Fakes trouble India’s booming art market. – The Independent
When a new practice is born, born with it is its parallel deluding world that is lucrative, dubious and notorious. Art forgery is one such pursuit that has been attempted by repudiated artists; art apprentices and striving artists in need of a quick buck; and even incorporates innocent young practitioners whose imitations of the old masters in art classes are sold illicitly as original works. However, such forgers are only a part of this colossal nexus. To trade the counterfeits in the art market, they pair with art dealers who with their nefarious skills assist them with forged provenance documents, collection stamps, archival photographs, authenticity certificates and most important- the accompanying story that alone could inveigle prospective buyers into buying fakes.

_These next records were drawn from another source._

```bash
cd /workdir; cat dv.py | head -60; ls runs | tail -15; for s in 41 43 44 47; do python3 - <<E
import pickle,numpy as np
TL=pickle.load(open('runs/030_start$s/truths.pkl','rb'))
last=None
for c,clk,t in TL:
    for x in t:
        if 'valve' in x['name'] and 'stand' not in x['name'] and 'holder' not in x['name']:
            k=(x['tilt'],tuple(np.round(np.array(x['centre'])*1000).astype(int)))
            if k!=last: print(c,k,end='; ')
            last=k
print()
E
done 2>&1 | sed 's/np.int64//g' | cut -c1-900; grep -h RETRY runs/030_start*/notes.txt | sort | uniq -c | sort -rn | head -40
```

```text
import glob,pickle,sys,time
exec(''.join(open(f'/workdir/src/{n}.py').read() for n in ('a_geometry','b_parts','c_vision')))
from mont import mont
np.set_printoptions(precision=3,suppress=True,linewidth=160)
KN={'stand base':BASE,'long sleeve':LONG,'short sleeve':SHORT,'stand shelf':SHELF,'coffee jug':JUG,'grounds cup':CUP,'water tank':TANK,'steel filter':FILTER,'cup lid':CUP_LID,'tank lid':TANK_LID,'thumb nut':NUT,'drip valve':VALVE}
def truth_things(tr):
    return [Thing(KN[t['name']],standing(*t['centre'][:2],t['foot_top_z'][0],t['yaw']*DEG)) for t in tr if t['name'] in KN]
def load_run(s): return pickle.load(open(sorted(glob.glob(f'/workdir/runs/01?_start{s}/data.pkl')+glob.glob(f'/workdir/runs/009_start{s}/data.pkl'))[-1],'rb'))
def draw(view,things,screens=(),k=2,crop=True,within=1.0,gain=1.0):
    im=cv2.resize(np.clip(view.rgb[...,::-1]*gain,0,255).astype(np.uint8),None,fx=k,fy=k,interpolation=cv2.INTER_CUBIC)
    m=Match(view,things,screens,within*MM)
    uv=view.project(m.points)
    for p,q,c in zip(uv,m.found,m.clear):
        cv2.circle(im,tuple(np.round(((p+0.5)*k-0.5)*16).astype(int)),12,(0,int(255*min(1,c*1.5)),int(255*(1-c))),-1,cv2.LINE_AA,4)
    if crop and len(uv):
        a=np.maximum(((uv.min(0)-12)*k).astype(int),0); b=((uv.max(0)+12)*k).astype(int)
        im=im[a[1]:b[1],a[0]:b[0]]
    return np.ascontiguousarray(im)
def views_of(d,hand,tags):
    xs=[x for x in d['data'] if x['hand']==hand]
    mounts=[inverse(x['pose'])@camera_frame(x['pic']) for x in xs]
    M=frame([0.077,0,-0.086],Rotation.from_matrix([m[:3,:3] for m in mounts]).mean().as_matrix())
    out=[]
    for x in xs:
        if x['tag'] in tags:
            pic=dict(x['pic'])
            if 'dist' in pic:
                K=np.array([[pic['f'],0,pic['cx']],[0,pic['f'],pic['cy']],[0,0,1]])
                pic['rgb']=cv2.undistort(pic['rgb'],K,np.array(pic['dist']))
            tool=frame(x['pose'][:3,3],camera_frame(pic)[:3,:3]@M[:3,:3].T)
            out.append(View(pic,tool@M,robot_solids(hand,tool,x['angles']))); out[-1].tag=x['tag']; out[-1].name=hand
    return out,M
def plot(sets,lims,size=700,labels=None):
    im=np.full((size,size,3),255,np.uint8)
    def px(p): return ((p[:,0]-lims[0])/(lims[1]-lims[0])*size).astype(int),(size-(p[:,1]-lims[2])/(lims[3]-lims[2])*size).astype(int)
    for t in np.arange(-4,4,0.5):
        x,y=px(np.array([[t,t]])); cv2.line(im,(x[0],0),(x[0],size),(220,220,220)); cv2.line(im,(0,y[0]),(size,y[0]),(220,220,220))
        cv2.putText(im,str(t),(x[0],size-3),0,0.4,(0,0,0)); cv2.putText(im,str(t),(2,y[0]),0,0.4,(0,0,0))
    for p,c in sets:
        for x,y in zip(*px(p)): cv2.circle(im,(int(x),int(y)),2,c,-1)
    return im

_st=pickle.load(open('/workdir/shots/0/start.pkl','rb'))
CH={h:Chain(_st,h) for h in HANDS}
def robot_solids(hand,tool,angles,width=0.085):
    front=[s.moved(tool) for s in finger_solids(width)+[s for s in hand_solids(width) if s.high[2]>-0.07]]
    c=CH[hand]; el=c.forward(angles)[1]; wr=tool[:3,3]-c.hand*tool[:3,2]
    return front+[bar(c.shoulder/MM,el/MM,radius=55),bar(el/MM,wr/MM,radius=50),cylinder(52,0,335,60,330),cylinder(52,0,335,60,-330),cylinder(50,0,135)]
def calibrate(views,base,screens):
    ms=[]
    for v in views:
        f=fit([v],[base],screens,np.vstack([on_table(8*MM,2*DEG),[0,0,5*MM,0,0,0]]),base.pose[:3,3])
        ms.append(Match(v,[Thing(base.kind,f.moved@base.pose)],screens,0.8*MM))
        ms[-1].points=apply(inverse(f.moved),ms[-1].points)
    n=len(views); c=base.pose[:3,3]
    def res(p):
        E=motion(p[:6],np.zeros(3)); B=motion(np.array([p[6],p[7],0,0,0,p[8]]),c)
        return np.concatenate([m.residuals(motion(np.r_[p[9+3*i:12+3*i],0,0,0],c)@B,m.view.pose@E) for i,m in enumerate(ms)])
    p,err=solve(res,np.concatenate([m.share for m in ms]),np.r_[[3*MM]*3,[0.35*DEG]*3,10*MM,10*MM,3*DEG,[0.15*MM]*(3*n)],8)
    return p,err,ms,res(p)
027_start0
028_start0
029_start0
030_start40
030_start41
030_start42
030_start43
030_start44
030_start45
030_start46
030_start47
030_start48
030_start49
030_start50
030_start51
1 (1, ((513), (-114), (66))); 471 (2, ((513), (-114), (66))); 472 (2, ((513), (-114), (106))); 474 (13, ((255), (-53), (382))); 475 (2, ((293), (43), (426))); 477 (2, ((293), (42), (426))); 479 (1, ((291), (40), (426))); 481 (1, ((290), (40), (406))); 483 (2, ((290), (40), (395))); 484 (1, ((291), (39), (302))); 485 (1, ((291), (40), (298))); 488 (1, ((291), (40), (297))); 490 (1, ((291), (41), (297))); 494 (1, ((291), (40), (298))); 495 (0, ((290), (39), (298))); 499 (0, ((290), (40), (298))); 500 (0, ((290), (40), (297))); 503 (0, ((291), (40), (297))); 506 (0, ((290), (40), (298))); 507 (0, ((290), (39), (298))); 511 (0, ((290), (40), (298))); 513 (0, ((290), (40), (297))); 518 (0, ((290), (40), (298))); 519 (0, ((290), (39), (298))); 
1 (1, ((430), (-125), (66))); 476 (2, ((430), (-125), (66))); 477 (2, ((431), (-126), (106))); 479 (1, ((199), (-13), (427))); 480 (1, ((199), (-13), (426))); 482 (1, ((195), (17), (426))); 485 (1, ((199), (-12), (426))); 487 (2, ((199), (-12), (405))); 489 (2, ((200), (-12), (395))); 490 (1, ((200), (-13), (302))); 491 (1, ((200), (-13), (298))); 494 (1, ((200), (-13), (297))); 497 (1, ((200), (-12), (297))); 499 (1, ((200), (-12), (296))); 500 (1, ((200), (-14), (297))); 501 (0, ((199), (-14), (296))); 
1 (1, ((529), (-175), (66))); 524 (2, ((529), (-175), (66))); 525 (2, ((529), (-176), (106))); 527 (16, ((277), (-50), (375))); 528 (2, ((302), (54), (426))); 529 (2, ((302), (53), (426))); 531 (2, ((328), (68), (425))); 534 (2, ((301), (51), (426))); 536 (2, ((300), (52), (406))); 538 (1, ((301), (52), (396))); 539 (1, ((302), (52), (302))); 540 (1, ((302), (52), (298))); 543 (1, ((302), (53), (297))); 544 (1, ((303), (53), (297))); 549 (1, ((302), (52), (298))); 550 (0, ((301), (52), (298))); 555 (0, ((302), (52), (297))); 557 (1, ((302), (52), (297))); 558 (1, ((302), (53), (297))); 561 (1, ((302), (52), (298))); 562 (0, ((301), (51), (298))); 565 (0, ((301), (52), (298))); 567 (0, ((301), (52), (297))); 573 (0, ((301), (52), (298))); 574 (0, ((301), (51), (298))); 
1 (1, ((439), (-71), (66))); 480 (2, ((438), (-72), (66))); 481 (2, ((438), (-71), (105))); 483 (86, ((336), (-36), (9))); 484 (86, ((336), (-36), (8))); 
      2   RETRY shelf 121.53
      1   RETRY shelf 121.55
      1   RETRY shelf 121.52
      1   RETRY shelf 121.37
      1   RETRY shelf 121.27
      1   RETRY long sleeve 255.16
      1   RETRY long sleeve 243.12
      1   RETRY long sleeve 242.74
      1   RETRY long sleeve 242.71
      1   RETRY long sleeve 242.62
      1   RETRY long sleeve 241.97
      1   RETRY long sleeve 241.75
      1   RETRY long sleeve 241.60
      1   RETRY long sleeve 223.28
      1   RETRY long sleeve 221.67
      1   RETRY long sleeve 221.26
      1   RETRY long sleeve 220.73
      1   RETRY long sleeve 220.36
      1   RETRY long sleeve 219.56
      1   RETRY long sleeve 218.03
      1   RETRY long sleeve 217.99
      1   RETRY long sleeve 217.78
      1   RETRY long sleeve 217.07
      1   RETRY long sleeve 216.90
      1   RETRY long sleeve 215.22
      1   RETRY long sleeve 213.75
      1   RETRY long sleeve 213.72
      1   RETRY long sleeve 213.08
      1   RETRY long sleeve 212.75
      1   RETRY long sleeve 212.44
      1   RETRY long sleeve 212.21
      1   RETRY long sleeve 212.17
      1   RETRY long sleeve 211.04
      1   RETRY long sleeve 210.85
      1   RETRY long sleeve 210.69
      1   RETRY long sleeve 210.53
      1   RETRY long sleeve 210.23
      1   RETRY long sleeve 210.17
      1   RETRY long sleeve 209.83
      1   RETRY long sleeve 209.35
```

The counterfeit mechanism of forgers, on the other hand, has mounted various levels ever since its inception, even outwitting the forensic tests. From the yesteryears methods including Han Van Meegeren’s use of Bakelite to his paints or forgers copying the signatures of acclaimed artists, to the aid of technological advancement when digital images of the originals are printed on canvas and painted over, imitators have advanced in duping the gullible buyers with the aid of new technologies.
Experts, art aficionados and critics have laid out several critical points of precaution to rescue the buyers and tame the circulation of counterfeits. Within the parameters of a painting in question, one should compare it with the artist’s oeuvre to scrutinize the technique, elements of spontaneity and visual imagery. In some cases, the latter becomes the last resort when authenticating works of artists like Jamini Roy or Raja Ravi Verma who have replicated their own works making it impossible to number them. Sometimes it is also important to see the rear of a painting because firstly, it includes gallery stickers and stamps that lead to its origin and secondly, the canvas/paper could determine its ageing. Now coming to the accompanying documents of the painting, it’s important to review provenance documents which could help processing through its previous owners. Also, acquiring an authentication certificate from the artist who is still alive is necessary.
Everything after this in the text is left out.